Tentu saja! Karena ia akan menangung banyak beban selama akan memimpin Negeri Treindlass. Jika ia harus memilih, mungkin ia tak akan mau menjadi seorang Ratu, karena seorang pemimpin pasti akan mempertanggung jawabkan apa yang dipimpinnya, lalu bagaimana jika ia tidak adil? Bagimana jika terdapat rakyat yang merasa tidak puas dalam kepemimpinannya? Sungguh! itu amat menakutkan. Pada keesokan harinya, tuan Puteri terbangun ketika mendengar suara azan, bangkit duduk, menutup mulut saat menguap, menggosok mata, lalu beranjak dan melakukan salat subuh. Berusaha untuk berada di dalam kelas lebih awal, memeluk buku-bukunya, rasanya amat gembira ketika berada dalam kelas tersebut, karena ia telah lama tak berada di sana.
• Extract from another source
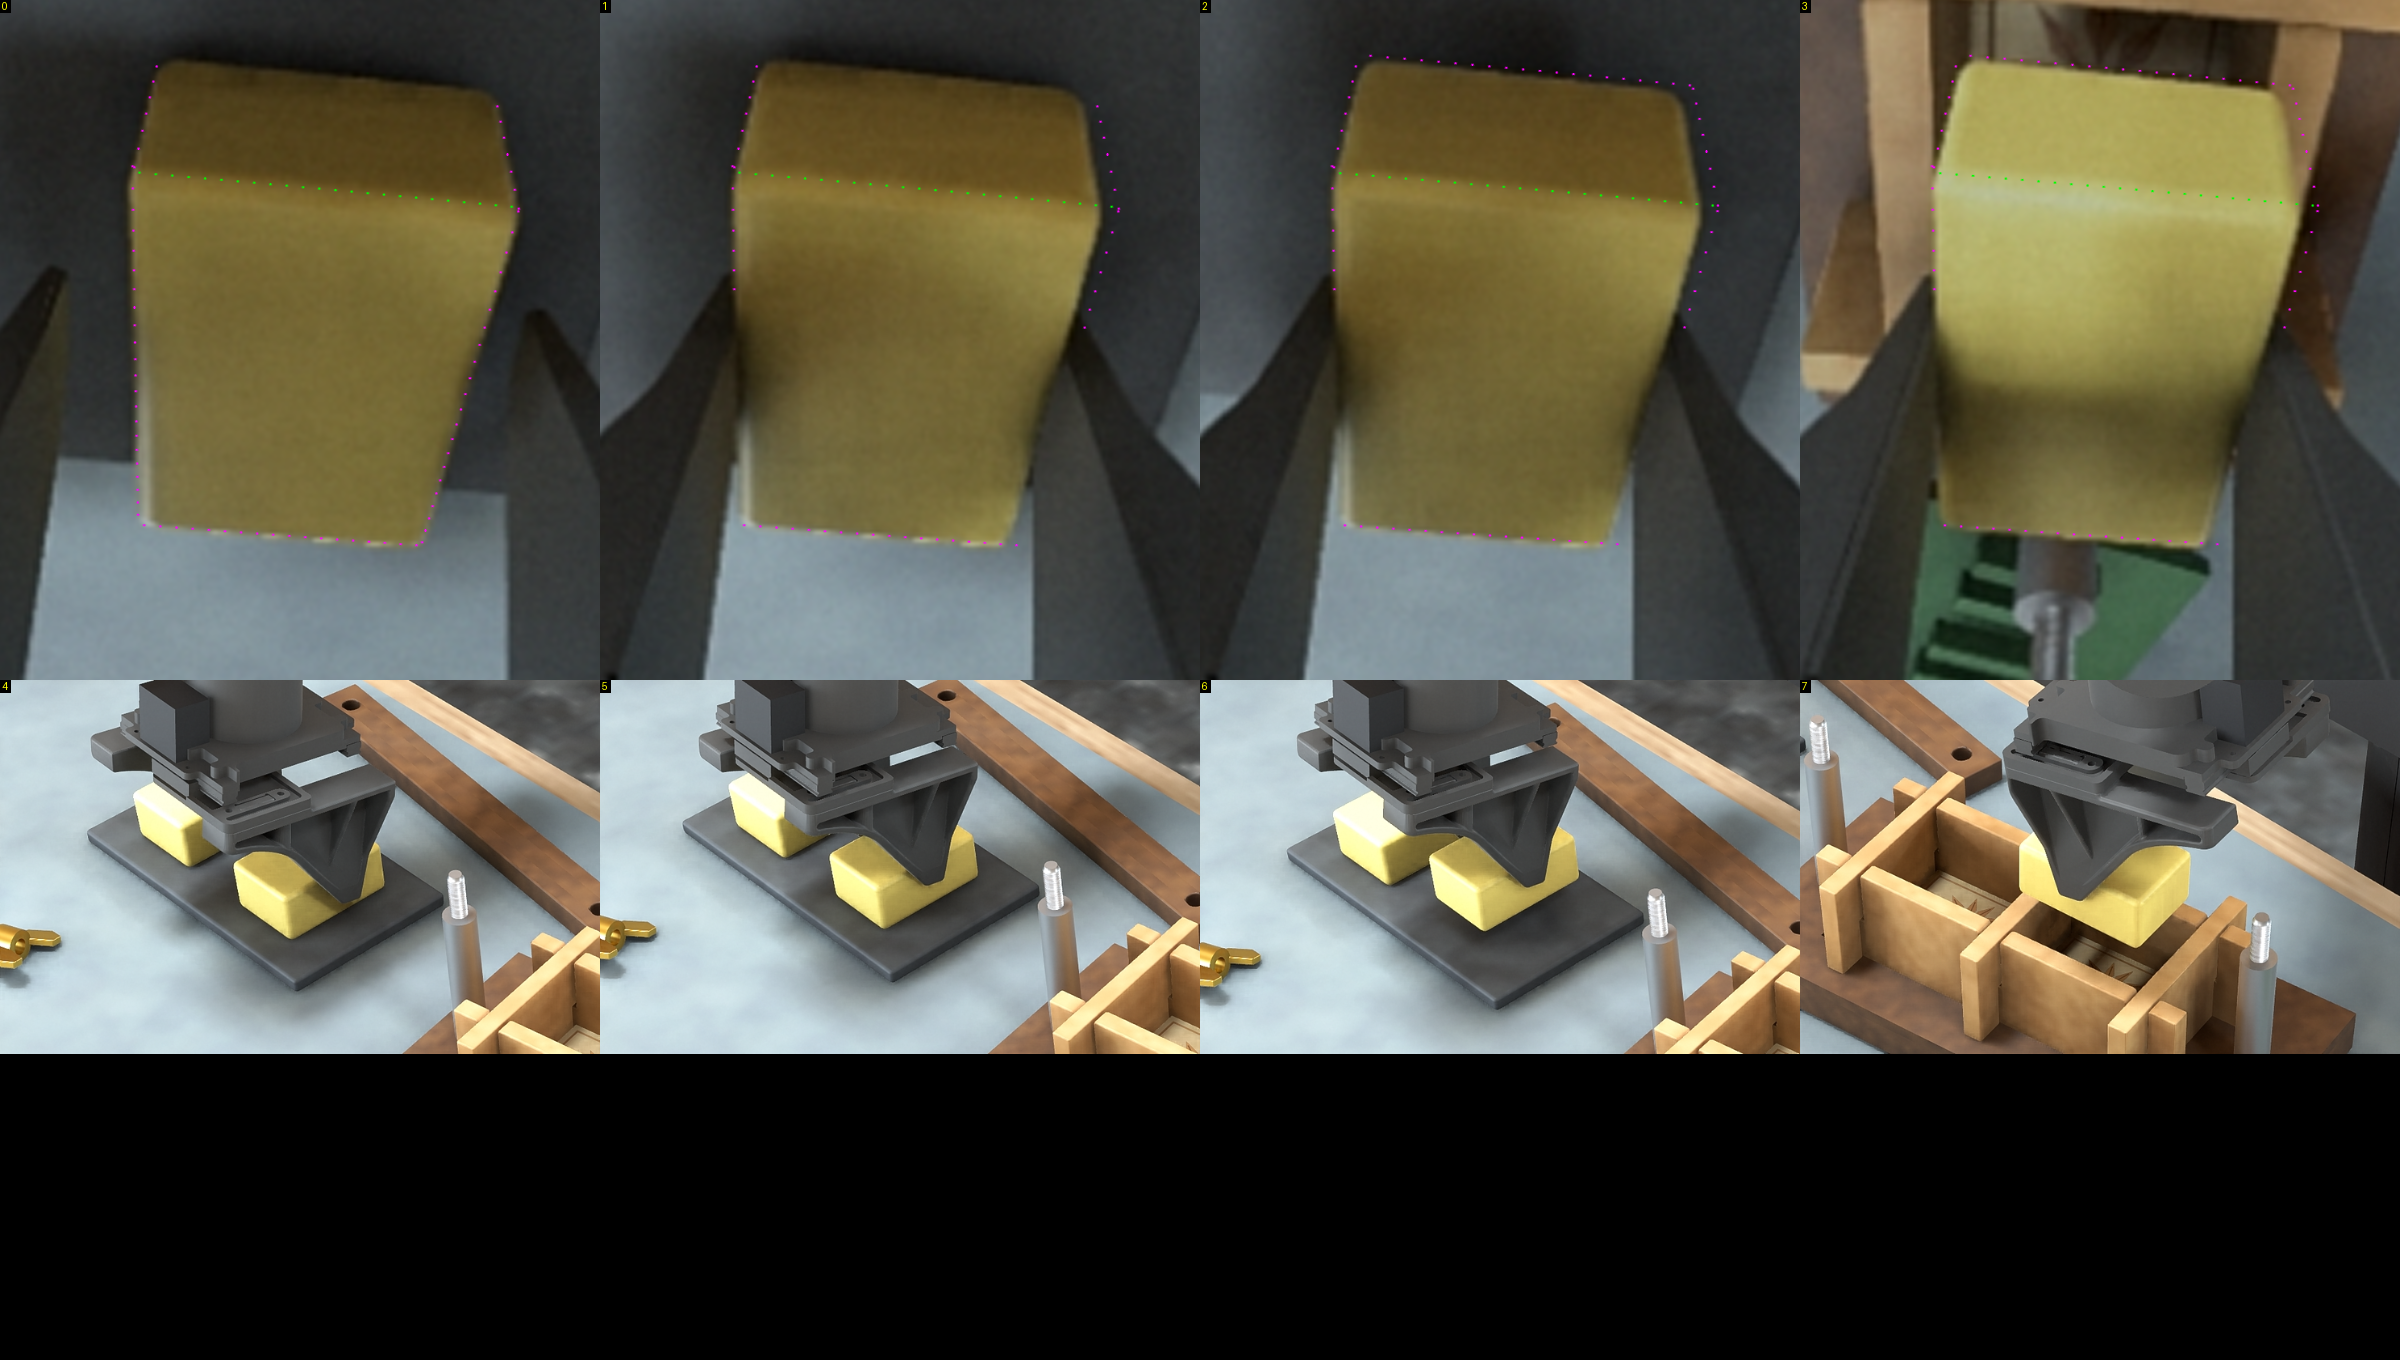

Mendapati kelas tampak kosong, berjalan menghampiri kursinya, meletakkan bubu-buku di atas meja, menarik kursi dan duduk. Membuka buku kemudian membacanya, mendongak menatap jendala. Di sana ia mempelajari banyak hal, memanah, berkuda, bahkan tahfiz, sehingga ia dapat menjadi seorang hafizah meski belum mencapai tiga puluh juz Quran. Suatu saat ia mengikuti perlombaan memanah dan hafiz, namun sayangnya ia harus kalah dalam perlombaan memanah, tapi akhirnya ia berhasil memangkan lomba hafiz yang menyenangkan. Hingga pada akhir masa sekolahnya, ia dinyatakan lulus, membuat dirinya semakin bersyukur akan kebahagiaan yang telah ia dapat.

Hingga pada waktunya, ibunda Swizzy memasuki kamar tuan Puteri, mendapati Swizzy tengah duduk di atas kursi depan cermin. Berdiri di belakangnya, memegang kedua pundaknya. "Swizzy..." ujarnya lembut. Dan Swizzy mendongak mendapati ibundanya. "...Ibunda baru saja membicarakan tentang perjodohanmu," Senyumnya merekah, lalu menghela napas.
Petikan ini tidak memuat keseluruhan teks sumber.